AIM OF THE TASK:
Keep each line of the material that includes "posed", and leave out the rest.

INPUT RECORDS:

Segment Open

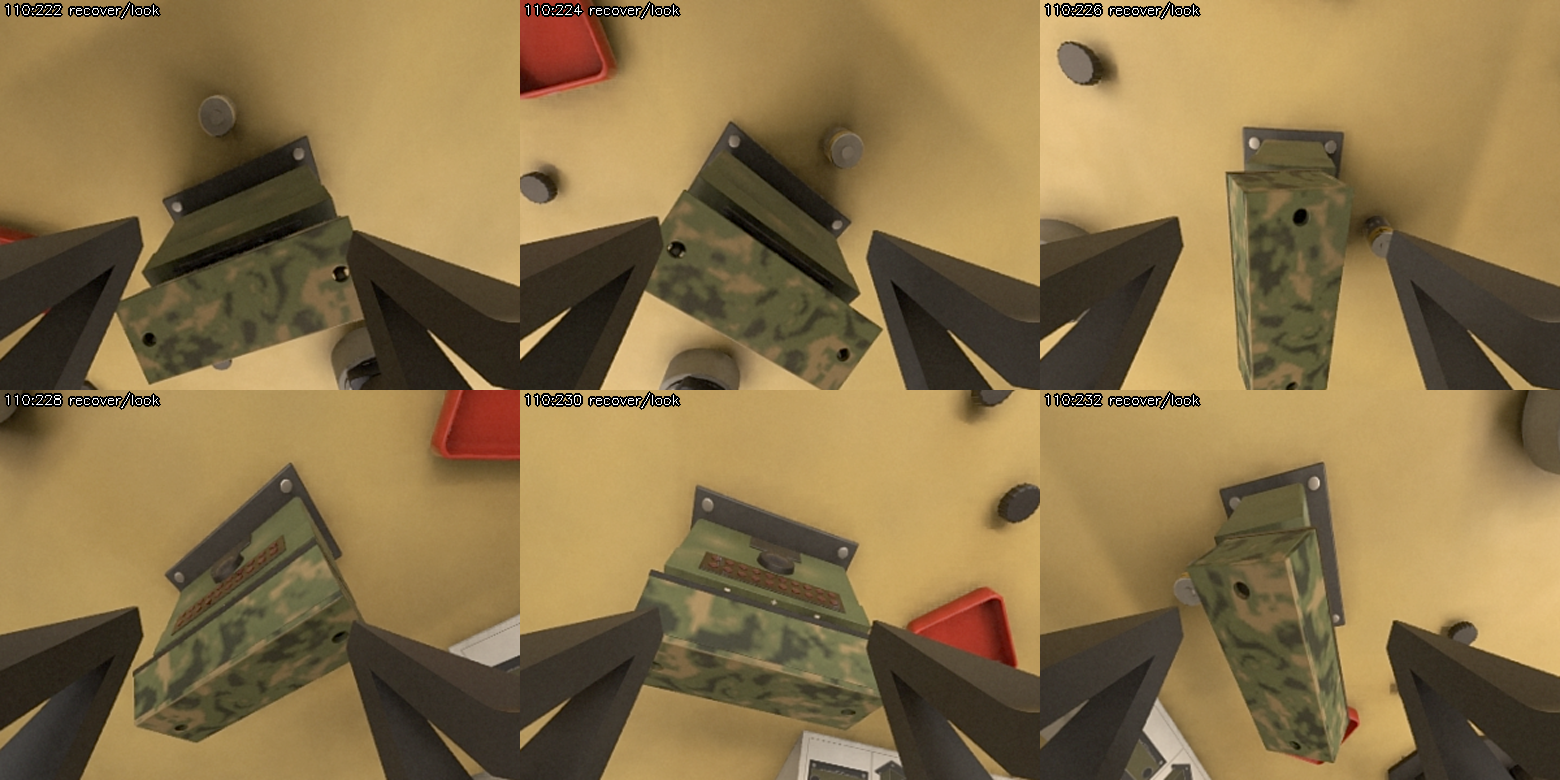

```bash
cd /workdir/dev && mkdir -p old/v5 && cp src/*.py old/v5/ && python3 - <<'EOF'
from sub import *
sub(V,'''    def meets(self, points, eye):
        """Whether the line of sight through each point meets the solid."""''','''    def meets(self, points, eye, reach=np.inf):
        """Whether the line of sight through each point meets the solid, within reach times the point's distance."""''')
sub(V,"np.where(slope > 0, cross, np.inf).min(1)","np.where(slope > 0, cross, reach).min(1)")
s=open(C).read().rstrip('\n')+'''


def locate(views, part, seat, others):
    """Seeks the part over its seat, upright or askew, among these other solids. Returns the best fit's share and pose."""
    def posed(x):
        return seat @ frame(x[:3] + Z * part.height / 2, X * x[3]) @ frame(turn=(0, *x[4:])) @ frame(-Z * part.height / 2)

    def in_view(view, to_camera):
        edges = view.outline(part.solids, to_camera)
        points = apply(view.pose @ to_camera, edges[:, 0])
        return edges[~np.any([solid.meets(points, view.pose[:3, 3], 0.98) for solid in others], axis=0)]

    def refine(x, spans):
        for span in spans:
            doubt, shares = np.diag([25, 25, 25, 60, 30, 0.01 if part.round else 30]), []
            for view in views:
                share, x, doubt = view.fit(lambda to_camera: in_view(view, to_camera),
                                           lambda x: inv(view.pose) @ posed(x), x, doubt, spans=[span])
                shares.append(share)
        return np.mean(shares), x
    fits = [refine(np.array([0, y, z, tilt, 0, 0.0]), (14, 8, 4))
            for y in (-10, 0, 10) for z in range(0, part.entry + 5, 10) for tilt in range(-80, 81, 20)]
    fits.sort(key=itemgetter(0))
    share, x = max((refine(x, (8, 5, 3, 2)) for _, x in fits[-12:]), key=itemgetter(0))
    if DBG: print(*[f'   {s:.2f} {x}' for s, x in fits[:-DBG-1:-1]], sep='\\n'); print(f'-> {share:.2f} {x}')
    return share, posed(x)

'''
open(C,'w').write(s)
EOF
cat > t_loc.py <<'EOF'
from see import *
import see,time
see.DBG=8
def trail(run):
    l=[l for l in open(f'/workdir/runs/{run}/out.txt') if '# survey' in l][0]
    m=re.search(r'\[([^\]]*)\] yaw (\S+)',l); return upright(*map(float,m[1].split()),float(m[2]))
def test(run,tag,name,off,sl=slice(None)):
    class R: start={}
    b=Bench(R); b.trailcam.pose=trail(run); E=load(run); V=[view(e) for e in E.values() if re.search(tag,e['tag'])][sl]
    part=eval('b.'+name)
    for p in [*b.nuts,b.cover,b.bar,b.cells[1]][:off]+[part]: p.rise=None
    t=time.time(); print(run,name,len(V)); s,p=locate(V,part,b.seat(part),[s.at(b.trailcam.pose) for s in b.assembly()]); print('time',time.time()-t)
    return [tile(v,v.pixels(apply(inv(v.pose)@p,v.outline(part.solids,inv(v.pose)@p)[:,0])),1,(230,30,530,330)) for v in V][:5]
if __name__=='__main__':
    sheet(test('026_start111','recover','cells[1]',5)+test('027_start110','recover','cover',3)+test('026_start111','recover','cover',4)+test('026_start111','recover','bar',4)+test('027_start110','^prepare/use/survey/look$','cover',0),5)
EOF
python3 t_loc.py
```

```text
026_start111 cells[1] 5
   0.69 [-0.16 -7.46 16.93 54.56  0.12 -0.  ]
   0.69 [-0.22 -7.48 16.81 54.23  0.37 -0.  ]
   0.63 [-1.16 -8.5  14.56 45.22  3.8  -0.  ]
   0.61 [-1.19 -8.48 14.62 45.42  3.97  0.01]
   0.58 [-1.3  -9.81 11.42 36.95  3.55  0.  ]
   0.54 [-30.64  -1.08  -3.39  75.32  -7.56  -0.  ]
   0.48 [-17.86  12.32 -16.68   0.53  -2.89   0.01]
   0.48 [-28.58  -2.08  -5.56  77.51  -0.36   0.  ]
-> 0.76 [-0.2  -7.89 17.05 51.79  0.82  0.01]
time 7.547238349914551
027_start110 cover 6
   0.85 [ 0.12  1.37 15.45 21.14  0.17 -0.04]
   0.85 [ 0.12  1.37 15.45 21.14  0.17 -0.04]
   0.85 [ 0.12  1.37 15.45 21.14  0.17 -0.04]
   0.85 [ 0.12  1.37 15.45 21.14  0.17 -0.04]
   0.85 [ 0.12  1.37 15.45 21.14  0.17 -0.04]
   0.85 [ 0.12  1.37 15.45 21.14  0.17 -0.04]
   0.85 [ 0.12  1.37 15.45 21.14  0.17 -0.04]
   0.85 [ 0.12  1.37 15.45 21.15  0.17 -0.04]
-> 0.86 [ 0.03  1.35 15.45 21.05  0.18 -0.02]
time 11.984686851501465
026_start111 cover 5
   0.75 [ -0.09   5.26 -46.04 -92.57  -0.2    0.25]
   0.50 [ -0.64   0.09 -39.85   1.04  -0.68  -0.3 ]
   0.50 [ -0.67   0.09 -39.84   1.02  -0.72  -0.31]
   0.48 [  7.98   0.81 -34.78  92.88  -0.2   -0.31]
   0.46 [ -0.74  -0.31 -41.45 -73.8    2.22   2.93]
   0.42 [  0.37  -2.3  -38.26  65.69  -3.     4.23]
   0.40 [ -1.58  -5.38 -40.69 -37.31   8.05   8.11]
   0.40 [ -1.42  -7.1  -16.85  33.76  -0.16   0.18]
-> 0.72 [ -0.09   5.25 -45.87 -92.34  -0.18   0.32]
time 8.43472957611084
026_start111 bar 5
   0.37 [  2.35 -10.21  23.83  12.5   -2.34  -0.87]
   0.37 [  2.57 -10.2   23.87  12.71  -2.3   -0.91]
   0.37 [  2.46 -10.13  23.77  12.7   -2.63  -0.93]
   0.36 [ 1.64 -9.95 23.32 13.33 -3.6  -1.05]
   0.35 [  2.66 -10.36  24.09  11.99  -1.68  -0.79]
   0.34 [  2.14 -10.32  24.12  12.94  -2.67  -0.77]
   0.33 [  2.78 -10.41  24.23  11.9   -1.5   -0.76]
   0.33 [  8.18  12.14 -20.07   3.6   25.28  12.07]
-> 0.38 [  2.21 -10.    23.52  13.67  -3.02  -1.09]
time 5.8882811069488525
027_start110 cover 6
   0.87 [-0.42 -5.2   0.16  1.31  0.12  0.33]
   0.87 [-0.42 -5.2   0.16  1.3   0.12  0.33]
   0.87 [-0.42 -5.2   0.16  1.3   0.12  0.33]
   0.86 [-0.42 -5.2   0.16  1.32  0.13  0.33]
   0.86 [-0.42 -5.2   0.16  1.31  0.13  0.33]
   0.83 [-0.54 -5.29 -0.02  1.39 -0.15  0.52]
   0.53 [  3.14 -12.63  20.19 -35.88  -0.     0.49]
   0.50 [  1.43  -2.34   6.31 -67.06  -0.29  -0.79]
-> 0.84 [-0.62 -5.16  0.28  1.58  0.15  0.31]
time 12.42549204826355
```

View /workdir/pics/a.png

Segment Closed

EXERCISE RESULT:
    def posed(x):
                                           lambda x: inv(view.pose) @ posed(x), x, doubt, spans=[span])
    return share, posed(x)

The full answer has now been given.